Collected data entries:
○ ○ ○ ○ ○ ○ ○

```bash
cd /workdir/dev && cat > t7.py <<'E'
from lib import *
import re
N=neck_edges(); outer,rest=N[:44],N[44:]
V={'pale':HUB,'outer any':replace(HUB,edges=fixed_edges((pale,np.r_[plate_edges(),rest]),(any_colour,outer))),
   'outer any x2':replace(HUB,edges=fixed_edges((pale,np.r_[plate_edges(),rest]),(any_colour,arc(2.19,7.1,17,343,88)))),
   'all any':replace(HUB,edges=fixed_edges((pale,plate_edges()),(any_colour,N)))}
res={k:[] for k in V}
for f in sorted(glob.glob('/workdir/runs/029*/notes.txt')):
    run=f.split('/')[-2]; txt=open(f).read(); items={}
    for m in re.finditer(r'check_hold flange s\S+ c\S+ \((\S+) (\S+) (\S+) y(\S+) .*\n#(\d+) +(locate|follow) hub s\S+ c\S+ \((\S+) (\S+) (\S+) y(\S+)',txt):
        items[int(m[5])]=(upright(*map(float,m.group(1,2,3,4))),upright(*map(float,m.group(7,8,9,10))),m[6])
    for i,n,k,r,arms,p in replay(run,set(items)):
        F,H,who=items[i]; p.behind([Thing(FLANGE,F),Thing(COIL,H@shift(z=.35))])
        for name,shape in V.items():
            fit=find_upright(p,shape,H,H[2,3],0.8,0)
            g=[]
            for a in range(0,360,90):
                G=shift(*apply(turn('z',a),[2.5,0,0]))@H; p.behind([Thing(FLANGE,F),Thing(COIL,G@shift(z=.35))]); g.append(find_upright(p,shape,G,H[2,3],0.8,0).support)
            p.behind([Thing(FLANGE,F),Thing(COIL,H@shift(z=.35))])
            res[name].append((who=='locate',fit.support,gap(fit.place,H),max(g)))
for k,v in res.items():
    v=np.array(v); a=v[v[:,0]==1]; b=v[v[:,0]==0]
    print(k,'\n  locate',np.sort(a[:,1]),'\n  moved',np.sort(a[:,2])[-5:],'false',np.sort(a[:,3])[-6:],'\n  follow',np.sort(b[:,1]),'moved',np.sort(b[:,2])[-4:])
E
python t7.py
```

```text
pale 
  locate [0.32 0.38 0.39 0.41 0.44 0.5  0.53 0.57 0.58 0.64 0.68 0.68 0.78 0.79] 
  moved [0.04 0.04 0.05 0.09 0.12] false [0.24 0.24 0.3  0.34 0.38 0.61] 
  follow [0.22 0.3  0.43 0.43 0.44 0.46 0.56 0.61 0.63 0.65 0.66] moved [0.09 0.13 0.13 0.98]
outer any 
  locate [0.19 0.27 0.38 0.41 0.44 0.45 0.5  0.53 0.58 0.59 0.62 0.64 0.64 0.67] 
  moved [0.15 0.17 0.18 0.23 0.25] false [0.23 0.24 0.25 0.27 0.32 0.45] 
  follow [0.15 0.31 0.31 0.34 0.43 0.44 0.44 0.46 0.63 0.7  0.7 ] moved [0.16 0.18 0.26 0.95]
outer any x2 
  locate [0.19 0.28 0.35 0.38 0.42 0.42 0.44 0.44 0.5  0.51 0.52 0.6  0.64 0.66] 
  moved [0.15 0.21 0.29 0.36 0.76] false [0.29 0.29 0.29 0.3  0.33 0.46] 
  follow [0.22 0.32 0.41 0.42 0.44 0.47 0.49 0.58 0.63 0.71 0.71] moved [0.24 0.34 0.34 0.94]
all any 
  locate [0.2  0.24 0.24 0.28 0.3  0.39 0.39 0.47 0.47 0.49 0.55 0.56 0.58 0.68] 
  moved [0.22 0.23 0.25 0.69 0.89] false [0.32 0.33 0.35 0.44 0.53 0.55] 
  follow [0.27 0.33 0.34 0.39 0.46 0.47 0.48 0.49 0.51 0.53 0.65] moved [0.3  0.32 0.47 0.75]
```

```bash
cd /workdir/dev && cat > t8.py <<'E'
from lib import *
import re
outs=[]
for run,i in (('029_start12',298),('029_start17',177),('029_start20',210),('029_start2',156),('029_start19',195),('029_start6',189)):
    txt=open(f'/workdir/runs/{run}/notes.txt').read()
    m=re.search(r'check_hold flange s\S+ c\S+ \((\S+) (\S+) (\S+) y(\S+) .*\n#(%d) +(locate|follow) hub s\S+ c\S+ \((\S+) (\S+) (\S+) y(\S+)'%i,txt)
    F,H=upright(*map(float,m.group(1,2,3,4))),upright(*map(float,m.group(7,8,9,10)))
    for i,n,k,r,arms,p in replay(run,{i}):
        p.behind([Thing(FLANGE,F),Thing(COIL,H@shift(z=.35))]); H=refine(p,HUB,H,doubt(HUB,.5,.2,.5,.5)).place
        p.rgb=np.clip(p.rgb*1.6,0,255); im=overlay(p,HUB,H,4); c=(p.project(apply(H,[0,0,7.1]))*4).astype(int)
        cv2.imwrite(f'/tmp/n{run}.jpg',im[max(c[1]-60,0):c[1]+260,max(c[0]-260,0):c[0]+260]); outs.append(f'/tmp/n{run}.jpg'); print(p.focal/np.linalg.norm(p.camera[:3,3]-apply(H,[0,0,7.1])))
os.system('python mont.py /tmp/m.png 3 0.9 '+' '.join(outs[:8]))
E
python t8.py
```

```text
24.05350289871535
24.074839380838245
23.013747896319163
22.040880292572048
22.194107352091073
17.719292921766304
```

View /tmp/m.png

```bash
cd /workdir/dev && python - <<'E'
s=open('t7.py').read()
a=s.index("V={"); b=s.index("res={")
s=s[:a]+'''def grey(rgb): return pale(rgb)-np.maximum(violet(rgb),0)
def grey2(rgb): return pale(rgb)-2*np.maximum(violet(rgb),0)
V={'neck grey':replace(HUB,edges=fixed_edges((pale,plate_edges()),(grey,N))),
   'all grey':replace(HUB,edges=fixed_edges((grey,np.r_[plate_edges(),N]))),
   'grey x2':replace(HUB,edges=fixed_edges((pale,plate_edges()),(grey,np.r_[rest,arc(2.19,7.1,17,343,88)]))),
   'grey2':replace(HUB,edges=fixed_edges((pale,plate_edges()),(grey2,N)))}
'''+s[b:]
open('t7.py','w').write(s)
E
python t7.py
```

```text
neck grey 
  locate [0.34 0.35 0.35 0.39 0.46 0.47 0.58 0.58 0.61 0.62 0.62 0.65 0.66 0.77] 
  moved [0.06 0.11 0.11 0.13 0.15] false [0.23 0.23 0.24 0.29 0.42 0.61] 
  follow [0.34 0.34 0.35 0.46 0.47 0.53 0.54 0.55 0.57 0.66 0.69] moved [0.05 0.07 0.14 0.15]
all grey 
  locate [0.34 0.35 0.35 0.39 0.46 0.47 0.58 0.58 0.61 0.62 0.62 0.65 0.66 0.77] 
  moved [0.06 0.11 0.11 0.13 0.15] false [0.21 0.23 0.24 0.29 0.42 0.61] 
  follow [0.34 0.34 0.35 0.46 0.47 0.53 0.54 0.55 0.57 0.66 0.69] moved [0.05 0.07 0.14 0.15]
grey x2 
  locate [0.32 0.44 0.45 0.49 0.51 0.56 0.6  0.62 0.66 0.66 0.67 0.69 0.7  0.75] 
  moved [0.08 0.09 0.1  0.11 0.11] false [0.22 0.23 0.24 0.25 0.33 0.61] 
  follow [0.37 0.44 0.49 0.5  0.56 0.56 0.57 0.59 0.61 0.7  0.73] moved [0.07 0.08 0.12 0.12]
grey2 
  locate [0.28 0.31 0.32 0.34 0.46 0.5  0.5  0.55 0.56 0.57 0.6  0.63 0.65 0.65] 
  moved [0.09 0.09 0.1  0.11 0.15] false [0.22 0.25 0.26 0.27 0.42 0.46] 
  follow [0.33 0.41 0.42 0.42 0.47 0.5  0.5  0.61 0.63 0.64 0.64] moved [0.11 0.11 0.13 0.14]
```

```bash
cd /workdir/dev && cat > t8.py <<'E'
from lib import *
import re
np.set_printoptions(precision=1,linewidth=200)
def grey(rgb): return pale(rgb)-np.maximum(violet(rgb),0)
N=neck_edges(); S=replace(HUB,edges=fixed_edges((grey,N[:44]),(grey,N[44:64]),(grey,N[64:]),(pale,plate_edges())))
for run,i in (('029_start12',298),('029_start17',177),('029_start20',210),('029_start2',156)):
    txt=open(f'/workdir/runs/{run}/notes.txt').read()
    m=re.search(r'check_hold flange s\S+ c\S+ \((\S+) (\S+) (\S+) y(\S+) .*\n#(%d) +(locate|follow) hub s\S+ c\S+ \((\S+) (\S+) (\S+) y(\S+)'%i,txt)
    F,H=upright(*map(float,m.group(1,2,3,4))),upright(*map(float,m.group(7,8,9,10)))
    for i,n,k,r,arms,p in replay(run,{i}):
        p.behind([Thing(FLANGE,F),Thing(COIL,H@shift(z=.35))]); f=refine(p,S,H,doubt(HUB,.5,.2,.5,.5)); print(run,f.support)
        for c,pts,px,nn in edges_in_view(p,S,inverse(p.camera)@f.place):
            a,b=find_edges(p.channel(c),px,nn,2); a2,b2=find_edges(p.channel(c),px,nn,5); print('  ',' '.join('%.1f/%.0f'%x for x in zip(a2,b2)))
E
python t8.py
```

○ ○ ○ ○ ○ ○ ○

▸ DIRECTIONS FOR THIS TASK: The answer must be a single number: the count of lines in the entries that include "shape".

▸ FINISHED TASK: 3